Perini G I, Tosin C, Carraro C, Bernasconi G, Canevini M P, Canger R, Pellegrini A, Testa G
Department of Neurological and Psychiatric Sciences, University of Padova, Italy.
J Neurol Neurosurg Psychiatry. 1996 Dec;61(6):601-5. doi: 10.1136/jnnp.61.6.601.
Mood disorders have been described as the commonest psychiatric disorders in patients with temporal lobe epilepsy. Secondary depression in temporal lobe epilepsy could be interpreted either as an adjustment reaction to a chronic disease or as a limbic dysfunction. To clarify this issue, a controlled study of psychiatric disorders was conducted in different forms of epileptic and non-epileptic chronic conditions.

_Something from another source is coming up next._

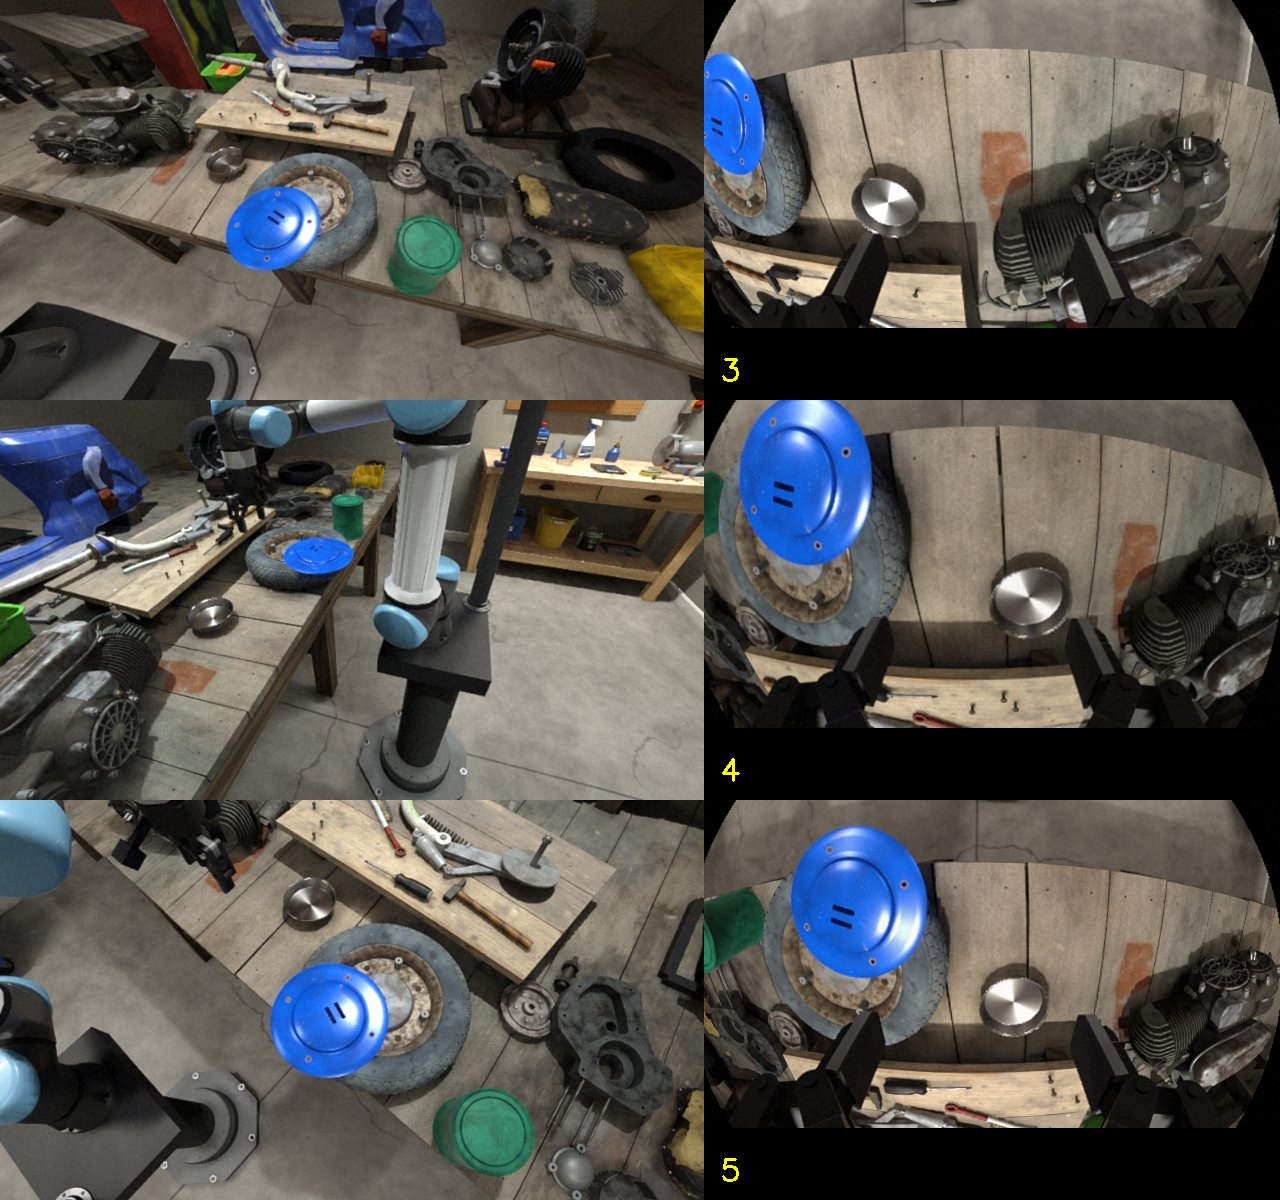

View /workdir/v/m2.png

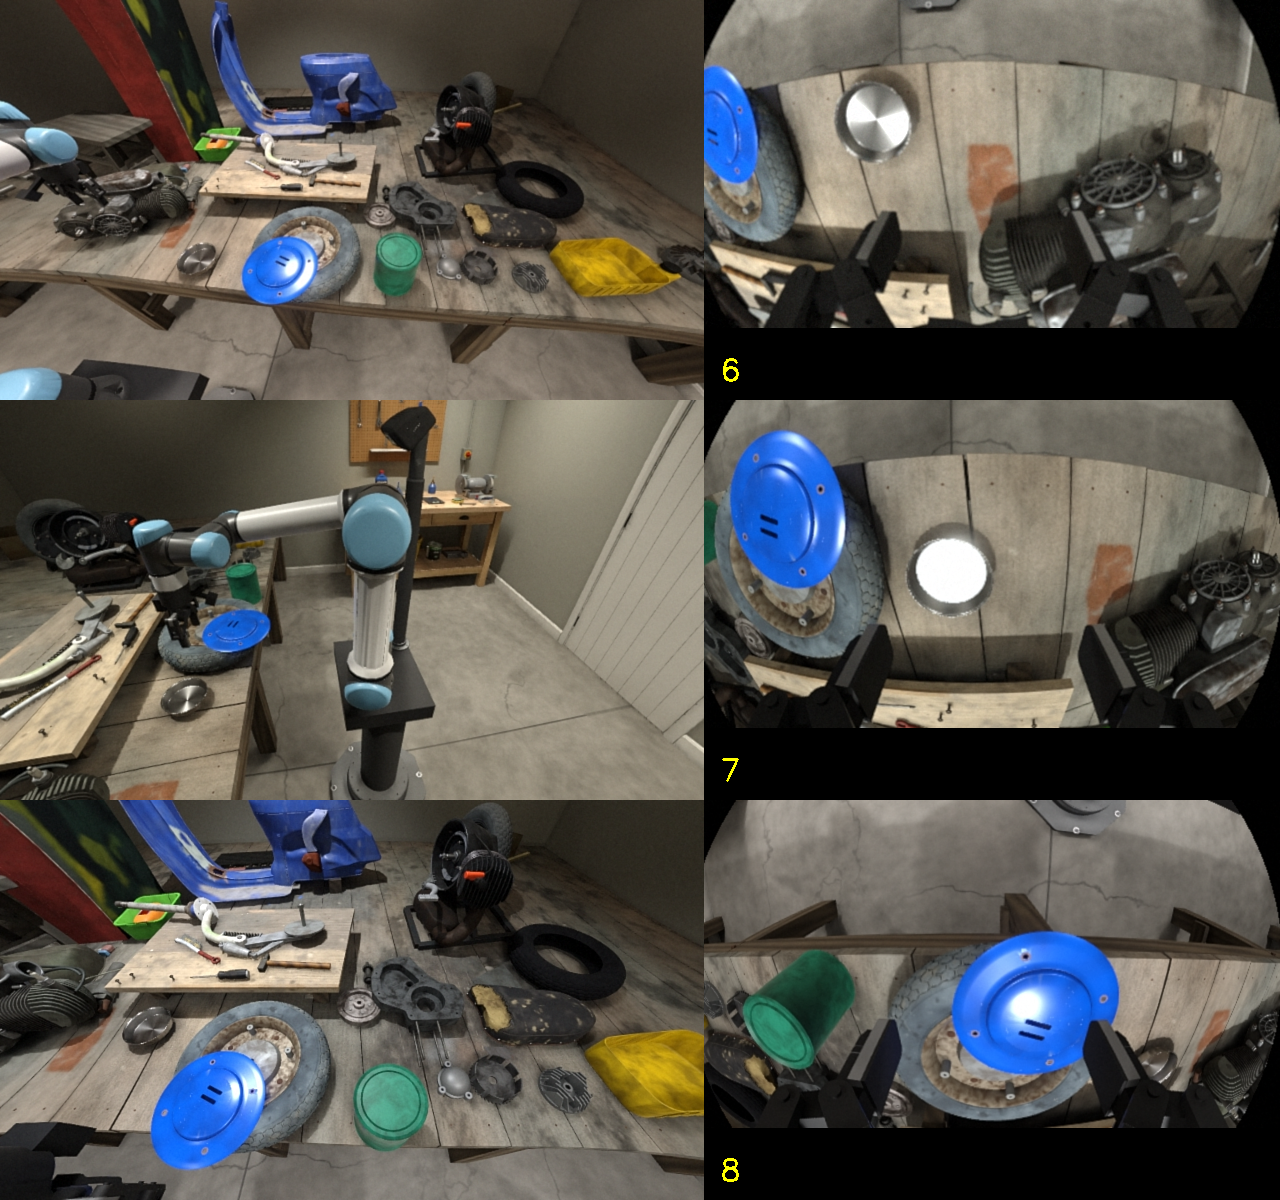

Twenty outpatients with temporal lobe epilepsy, 18 outpatients with juvenile myoclonic epilepsy--a primary generalised seizure disorder--20 matched type I diabetic patients, and 20 matched normal controls were assessed by a structured interview (SADS) and by self rating scales (Beck depression inventory (BDI) and the state and trait anxiety scales STAIX1 and STAIX2).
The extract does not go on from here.